Other lawmakers on both sides of the aisle have taken issue with the terms of the deals themselves, and with the administration’s move to negotiate and agree to them without formal consideration by Congress.
Several said Friday that Treasury’s new interpretation of the term “free trade agreement” contradicts lawmakers’ intention when the broader law was enacted last year.
Oregon Rep. Earl Blumenauer, the top Democrat on the House Ways and Means Trade Subcommittee, urged the administration to reverse course and work with Congress. “The Administration is proposing more than guidance around a clean vehicle tax credit, it is redefining a Free Trade Agreement,” he said in a statement.
Ways and Means member Brad Schneider, D-Ill., said in a statement that Treasury had put forward a “concerning, expansive definition” that Congress didn’t intend.
And Ways and Means Chairman Jason Smith, R-Mo., said in a statement criticizing the guidance that the administration was also using it to justify “fake trade agreements” negotiated secretly without congressional approval.
Battery manufacturing
The other half of the subsidies are based on where car batteries are put together.
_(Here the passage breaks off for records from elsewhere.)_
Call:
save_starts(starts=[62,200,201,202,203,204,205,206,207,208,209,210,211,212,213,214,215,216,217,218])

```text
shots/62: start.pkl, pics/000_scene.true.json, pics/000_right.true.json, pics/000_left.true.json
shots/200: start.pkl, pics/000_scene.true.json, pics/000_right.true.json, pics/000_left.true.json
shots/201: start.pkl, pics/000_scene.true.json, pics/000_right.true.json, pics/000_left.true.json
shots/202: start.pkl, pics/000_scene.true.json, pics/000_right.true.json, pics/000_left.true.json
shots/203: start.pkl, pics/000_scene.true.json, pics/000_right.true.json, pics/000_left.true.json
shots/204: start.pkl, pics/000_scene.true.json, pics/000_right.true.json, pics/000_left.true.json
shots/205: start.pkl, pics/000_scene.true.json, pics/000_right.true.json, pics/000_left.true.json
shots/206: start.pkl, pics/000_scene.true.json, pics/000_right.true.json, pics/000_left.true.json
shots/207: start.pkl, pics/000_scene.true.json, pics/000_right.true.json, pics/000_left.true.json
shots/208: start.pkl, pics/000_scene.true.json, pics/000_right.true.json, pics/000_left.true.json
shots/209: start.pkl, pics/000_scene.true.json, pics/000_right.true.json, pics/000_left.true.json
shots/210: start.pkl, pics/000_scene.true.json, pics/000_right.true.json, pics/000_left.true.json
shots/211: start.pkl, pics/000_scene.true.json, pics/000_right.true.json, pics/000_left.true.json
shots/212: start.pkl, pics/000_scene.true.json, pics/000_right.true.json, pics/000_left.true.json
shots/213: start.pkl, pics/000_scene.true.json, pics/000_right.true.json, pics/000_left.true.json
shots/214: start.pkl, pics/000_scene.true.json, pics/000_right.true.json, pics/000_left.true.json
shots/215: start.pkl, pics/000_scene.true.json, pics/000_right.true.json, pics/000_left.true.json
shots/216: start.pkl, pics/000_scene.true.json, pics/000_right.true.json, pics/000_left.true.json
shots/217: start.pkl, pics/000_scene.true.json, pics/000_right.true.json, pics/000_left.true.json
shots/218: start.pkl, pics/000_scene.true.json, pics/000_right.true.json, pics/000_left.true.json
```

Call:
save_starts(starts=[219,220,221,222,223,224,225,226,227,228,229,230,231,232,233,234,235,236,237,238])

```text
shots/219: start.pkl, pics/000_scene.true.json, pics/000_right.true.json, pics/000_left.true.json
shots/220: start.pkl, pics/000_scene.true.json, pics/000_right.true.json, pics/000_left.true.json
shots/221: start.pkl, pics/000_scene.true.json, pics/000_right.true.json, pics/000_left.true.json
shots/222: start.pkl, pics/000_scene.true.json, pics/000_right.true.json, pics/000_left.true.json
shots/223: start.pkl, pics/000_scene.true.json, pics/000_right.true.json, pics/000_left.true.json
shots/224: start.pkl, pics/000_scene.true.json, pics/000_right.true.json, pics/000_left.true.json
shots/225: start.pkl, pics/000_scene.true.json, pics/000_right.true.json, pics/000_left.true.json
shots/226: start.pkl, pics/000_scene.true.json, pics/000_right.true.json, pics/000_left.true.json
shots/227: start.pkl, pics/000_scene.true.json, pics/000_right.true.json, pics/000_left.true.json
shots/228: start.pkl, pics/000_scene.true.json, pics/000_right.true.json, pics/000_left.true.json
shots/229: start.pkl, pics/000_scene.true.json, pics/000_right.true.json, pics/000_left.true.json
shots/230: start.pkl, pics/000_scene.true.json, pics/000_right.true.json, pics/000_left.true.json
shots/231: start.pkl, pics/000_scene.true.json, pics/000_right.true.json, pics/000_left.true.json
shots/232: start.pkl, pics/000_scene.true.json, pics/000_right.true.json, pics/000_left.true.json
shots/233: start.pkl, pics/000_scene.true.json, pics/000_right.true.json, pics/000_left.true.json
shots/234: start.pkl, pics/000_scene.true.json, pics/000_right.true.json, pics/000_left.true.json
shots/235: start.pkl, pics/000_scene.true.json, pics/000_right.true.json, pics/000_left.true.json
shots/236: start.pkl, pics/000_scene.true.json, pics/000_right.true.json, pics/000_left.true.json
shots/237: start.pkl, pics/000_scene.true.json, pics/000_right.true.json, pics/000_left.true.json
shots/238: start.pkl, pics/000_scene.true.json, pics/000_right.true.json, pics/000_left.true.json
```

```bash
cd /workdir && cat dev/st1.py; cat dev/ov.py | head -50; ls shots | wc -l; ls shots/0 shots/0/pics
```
As of mid-April, half of battery parts — based on their cost — will have to be made or assembled in North America. That threshold rises gradually to require the full battery to be made on the continent after 2028.
The subsidies are also limited to car models that typically go for a price below $80,000 for vans, SUVs and pickup trucks, or $55,000 for smaller cars like sedans. And buyers can only claim the benefits if they make less than $150,000 per year, or $300,000 for married couples who file taxes together.
The new guidance from Treasury doesn’t include its interpretation of a part of the law that bars electric vehicles containing any battery parts made by a “foreign entity of concern” from qualifying for subsidies starting in 2024, or that bans any cars containing critical minerals mined, refined or recycled by a “foreign entity of concern” beginning in 2025. Treasury plans to roll out guidance on that provision at a later date.